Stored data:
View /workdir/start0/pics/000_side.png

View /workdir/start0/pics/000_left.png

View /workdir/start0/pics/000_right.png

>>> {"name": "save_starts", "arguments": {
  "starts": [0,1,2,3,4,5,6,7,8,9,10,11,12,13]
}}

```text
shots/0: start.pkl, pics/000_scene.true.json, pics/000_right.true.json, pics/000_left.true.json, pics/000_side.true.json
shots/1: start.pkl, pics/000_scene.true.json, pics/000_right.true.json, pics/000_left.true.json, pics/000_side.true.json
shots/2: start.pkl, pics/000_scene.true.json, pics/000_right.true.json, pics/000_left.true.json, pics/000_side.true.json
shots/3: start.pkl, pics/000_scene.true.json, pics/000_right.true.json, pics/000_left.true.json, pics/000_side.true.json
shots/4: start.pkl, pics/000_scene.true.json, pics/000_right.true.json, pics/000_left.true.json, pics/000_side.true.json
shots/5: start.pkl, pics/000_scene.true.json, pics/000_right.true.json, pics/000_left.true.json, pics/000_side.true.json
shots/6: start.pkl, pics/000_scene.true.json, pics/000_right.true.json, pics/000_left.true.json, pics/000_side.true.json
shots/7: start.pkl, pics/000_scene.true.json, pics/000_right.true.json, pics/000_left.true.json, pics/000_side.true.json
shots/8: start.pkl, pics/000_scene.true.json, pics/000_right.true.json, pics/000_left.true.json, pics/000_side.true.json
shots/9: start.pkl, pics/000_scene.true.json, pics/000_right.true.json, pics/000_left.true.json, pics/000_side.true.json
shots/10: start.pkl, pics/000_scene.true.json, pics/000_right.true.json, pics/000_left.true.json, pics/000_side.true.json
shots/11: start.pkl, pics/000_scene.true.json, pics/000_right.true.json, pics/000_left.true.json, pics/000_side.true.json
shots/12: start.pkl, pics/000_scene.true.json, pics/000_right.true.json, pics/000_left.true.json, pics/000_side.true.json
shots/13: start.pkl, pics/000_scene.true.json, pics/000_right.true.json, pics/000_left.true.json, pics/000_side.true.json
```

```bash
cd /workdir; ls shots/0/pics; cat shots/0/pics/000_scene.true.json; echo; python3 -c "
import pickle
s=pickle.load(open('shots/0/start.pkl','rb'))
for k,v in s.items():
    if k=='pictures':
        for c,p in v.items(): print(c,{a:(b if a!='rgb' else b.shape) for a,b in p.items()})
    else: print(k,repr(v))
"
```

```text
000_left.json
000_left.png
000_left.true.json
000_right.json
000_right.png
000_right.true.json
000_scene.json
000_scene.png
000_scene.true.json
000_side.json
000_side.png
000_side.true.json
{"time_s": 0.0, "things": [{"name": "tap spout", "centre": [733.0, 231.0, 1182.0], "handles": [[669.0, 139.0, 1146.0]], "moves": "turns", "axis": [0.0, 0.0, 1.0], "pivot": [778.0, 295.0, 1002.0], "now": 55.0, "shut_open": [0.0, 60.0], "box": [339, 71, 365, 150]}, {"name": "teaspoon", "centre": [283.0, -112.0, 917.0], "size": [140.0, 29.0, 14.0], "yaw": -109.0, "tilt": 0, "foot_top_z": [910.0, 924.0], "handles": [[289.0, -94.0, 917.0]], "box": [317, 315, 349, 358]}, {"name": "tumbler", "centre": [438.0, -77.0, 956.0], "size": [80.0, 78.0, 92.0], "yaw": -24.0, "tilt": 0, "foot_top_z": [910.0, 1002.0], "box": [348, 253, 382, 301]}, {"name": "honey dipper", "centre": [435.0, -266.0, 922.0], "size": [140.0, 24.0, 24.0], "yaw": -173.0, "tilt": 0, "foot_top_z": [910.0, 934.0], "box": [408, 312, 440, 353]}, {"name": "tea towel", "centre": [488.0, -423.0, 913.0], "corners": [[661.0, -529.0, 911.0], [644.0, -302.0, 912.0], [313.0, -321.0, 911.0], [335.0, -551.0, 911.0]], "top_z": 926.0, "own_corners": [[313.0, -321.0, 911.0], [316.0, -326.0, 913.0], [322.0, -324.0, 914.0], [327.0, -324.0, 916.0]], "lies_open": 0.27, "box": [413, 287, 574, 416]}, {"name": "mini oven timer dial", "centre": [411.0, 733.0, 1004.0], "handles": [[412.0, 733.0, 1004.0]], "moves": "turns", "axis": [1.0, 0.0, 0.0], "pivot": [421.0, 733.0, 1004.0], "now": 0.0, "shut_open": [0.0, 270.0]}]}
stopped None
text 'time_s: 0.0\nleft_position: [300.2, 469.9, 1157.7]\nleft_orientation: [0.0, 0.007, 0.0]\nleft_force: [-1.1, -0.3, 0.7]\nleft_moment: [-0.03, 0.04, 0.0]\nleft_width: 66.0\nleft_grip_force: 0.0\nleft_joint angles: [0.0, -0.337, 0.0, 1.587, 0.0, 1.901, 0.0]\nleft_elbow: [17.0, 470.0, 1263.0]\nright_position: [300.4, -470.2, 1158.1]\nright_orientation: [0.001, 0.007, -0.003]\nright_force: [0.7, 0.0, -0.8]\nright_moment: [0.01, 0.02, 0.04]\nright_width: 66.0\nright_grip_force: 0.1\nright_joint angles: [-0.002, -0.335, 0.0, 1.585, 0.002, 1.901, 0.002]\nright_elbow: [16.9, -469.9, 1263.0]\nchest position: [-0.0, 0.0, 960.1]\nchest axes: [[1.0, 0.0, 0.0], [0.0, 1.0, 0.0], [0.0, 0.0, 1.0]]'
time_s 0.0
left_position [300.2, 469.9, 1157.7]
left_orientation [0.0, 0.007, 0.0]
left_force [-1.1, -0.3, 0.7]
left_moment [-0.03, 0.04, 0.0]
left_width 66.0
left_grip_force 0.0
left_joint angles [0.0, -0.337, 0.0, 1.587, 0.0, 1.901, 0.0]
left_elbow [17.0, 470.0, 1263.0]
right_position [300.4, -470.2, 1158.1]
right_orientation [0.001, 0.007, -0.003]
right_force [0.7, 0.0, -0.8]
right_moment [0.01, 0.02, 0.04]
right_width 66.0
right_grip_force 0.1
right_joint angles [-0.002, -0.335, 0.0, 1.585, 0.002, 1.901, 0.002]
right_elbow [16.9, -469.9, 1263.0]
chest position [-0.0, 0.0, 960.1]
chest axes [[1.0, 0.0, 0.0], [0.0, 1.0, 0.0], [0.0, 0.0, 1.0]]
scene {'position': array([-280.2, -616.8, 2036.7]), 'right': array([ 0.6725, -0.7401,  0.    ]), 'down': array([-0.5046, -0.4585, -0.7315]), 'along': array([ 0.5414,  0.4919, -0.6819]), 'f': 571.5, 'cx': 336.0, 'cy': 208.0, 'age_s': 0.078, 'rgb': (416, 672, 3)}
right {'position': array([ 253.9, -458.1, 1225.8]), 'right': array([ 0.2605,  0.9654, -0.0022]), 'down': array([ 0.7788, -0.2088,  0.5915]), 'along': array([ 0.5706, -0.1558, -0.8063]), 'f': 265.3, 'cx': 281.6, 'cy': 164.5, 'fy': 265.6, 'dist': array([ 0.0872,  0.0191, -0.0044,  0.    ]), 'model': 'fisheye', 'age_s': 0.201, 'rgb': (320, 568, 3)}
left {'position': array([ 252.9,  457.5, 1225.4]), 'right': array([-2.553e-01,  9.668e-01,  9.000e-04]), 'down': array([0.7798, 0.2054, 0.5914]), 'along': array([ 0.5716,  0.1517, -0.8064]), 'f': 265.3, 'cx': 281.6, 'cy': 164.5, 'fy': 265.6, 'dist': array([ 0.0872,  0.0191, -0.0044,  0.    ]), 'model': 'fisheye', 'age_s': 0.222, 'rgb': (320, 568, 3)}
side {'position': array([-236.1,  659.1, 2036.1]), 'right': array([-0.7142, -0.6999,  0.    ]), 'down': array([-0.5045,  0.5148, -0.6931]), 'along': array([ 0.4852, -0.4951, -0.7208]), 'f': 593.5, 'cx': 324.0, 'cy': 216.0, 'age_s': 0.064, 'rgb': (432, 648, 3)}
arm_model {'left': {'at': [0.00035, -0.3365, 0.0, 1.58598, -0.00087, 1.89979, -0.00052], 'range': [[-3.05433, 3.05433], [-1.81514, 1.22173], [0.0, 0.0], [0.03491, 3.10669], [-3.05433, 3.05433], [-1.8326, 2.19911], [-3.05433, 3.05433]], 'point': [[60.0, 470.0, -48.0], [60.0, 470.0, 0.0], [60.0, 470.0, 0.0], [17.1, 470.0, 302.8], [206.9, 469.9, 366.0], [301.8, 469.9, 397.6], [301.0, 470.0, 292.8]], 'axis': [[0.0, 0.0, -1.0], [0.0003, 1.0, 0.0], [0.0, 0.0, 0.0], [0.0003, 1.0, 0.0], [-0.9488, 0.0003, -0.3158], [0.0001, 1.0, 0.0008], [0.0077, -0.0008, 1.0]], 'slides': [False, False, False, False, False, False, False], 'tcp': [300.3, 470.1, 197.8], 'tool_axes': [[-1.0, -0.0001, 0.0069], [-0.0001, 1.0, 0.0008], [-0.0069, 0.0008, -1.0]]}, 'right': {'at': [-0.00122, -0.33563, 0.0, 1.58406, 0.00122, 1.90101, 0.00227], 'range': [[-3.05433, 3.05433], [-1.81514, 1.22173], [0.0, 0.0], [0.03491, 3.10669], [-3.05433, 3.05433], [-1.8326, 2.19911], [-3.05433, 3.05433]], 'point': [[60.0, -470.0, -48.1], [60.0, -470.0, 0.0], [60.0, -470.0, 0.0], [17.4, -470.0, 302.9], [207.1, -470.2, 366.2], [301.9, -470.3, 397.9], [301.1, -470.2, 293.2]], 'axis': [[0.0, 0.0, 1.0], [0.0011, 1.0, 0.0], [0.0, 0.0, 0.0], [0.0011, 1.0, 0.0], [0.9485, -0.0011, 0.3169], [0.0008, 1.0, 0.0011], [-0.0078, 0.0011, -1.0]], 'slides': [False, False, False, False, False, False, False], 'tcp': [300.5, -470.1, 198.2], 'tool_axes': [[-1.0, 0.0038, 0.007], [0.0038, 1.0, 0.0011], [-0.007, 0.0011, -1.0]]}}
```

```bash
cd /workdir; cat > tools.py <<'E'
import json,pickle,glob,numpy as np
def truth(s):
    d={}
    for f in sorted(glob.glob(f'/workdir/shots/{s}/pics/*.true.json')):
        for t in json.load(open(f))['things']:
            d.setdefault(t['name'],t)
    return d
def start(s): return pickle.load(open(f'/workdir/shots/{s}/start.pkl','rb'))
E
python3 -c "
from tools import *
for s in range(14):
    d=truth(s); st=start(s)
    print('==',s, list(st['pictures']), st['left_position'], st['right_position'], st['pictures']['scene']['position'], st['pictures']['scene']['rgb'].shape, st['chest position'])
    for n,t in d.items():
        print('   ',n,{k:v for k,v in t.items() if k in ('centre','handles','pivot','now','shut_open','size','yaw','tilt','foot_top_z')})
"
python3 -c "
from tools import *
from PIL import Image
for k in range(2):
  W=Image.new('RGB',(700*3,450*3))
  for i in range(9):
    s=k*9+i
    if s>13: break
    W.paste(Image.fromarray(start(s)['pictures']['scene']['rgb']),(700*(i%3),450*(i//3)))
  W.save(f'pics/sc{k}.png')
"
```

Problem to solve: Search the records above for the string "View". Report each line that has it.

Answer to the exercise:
View /workdir/start0/pics/000_side.png
View /workdir/start0/pics/000_left.png
View /workdir/start0/pics/000_right.png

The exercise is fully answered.